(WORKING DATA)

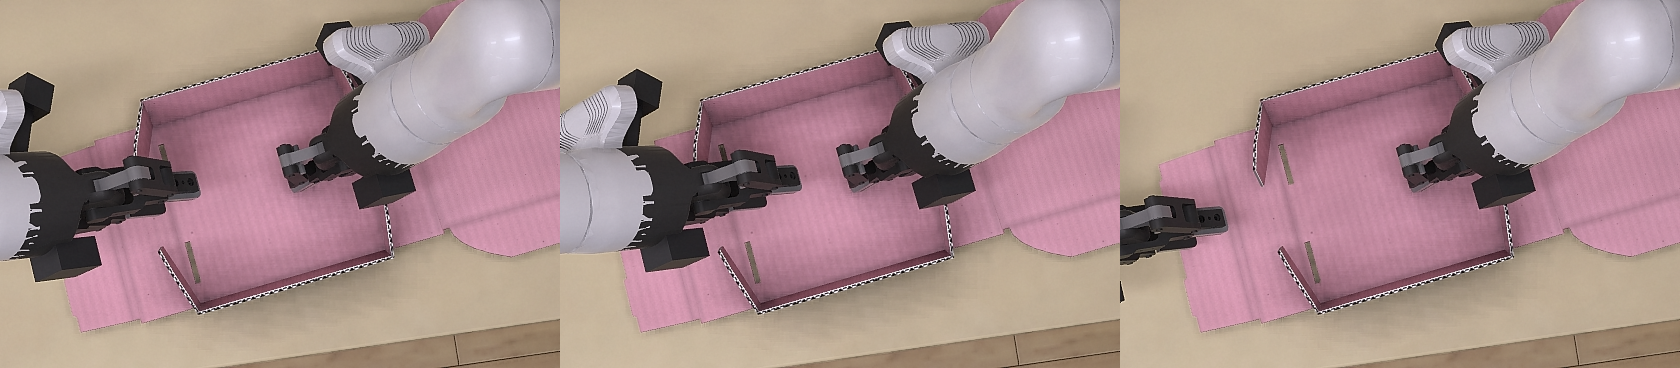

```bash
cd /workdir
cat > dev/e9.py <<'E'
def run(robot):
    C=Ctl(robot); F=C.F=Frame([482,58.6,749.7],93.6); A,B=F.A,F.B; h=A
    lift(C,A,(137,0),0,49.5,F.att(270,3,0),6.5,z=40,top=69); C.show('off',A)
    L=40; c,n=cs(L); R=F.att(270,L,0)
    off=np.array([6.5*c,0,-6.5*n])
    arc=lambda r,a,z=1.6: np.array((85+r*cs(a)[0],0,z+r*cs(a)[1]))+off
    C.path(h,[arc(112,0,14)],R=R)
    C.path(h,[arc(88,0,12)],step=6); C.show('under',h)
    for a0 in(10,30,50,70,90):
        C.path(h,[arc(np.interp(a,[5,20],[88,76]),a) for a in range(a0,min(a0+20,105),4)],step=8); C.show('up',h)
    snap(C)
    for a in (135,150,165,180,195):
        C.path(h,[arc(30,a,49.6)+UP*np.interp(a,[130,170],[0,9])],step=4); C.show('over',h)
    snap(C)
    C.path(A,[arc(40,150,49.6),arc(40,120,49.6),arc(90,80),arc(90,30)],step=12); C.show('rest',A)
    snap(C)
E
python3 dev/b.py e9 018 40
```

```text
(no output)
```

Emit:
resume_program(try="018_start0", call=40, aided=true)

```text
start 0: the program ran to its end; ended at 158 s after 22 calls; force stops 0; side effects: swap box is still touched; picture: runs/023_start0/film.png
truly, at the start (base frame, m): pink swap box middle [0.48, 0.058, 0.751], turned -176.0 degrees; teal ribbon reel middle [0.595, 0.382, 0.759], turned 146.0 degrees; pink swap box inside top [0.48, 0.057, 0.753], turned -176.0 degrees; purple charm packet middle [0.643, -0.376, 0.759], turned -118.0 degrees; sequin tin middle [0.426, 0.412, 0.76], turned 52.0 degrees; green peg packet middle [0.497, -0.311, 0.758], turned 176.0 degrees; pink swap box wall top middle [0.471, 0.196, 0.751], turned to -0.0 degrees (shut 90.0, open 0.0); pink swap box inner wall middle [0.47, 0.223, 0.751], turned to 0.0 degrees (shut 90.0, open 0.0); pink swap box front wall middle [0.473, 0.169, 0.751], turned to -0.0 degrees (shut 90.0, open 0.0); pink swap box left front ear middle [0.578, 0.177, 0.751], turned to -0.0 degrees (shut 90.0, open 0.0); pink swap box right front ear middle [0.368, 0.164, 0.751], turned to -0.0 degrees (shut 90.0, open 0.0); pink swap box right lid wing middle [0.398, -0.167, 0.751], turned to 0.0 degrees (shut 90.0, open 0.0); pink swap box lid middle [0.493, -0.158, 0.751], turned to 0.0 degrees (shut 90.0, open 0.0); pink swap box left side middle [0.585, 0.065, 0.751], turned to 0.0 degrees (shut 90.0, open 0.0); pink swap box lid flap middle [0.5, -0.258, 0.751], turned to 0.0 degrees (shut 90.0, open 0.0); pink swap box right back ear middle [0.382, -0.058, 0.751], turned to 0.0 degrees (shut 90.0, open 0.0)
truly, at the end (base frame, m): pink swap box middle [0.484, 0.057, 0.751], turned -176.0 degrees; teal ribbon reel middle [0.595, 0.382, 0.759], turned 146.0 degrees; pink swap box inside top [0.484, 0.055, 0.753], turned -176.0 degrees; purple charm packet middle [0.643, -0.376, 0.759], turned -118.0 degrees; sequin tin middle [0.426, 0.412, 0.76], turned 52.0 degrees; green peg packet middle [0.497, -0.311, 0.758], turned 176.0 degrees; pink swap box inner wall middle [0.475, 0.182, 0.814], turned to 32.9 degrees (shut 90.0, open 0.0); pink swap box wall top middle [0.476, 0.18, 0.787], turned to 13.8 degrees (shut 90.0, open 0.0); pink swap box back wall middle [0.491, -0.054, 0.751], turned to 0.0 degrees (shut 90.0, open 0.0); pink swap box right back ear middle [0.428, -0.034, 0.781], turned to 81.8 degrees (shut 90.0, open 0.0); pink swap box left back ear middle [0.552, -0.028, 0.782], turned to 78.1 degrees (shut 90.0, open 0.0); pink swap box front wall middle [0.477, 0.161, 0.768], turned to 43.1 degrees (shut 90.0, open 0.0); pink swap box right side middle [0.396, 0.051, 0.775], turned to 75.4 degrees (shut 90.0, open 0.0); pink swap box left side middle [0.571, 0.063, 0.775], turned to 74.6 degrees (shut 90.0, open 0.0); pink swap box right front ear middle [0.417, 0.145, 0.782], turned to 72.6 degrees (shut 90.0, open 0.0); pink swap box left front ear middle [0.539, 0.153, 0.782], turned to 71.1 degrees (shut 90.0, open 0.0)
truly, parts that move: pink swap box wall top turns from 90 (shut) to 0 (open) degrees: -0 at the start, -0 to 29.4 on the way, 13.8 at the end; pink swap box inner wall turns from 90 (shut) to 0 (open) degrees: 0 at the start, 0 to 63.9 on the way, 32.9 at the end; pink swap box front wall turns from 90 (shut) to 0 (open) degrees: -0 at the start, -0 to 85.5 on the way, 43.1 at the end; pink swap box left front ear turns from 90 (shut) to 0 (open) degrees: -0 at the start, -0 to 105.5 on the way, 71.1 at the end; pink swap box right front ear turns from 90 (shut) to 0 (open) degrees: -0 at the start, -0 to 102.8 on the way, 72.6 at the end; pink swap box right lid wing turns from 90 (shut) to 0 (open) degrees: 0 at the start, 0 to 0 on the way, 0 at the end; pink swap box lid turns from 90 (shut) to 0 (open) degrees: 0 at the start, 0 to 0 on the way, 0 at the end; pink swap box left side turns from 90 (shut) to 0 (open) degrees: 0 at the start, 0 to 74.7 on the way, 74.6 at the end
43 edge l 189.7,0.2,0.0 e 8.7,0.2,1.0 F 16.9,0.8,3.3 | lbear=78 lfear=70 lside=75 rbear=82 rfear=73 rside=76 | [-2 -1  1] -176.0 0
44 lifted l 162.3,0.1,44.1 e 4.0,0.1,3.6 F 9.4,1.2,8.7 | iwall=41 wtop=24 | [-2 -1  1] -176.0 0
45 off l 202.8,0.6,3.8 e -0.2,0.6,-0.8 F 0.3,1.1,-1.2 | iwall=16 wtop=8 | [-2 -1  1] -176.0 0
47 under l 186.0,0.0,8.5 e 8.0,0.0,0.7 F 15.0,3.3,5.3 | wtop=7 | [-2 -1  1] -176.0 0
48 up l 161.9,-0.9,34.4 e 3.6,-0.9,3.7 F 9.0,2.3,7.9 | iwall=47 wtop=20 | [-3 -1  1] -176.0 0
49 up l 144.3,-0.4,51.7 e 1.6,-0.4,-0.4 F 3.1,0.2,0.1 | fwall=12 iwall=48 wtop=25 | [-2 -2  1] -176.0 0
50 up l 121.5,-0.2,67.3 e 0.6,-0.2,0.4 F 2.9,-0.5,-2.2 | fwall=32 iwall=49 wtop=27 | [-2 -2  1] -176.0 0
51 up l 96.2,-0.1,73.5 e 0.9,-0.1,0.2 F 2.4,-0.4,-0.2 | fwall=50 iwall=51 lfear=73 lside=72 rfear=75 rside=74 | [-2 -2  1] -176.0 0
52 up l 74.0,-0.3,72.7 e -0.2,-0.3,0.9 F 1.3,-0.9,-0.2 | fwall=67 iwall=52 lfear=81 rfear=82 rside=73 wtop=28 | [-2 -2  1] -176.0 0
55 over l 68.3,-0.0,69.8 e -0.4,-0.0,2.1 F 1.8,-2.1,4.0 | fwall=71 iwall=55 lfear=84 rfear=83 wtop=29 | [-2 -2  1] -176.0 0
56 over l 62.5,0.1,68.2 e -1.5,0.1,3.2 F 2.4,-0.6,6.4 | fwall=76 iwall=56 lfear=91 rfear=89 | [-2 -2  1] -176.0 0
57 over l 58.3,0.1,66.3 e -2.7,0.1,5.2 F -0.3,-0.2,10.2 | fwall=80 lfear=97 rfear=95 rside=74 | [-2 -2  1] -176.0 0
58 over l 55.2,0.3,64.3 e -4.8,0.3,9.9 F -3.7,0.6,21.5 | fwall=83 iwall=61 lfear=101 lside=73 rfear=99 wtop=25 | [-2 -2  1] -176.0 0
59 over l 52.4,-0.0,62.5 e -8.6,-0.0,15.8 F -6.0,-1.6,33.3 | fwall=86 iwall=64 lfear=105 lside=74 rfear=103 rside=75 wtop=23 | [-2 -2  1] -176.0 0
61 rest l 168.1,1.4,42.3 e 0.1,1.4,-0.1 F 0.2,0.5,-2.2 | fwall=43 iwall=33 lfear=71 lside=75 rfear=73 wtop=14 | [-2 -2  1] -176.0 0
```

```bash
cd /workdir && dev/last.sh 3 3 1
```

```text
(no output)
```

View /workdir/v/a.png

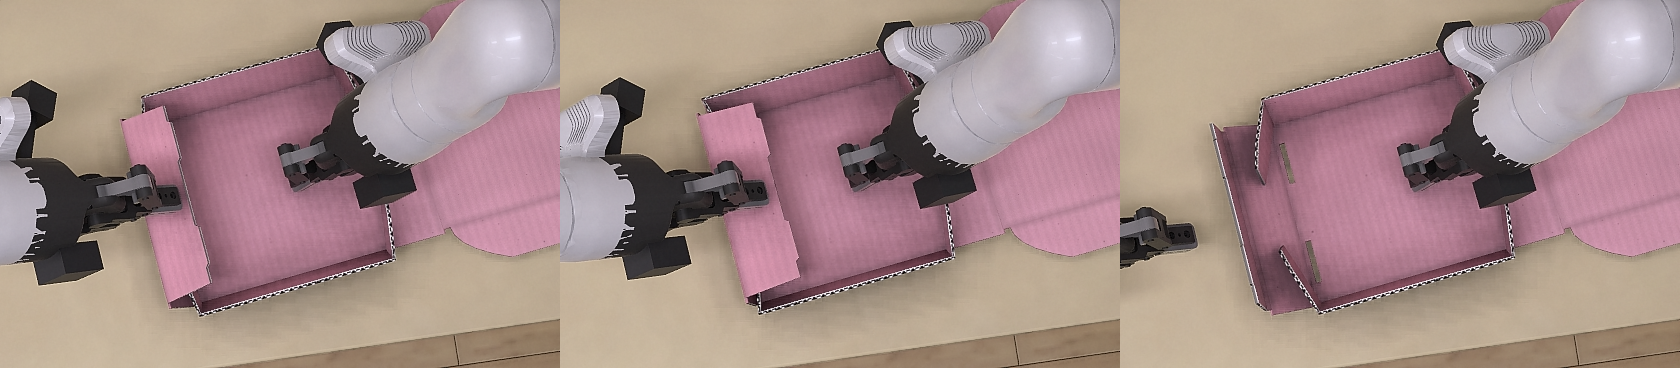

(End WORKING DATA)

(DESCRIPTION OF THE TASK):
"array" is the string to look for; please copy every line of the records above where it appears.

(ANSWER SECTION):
    off=np.array([6.5*c,0,-6.5*n])
    arc=lambda r,a,z=1.6: np.array((85+r*cs(a)[0],0,z+r*cs(a)[1]))+off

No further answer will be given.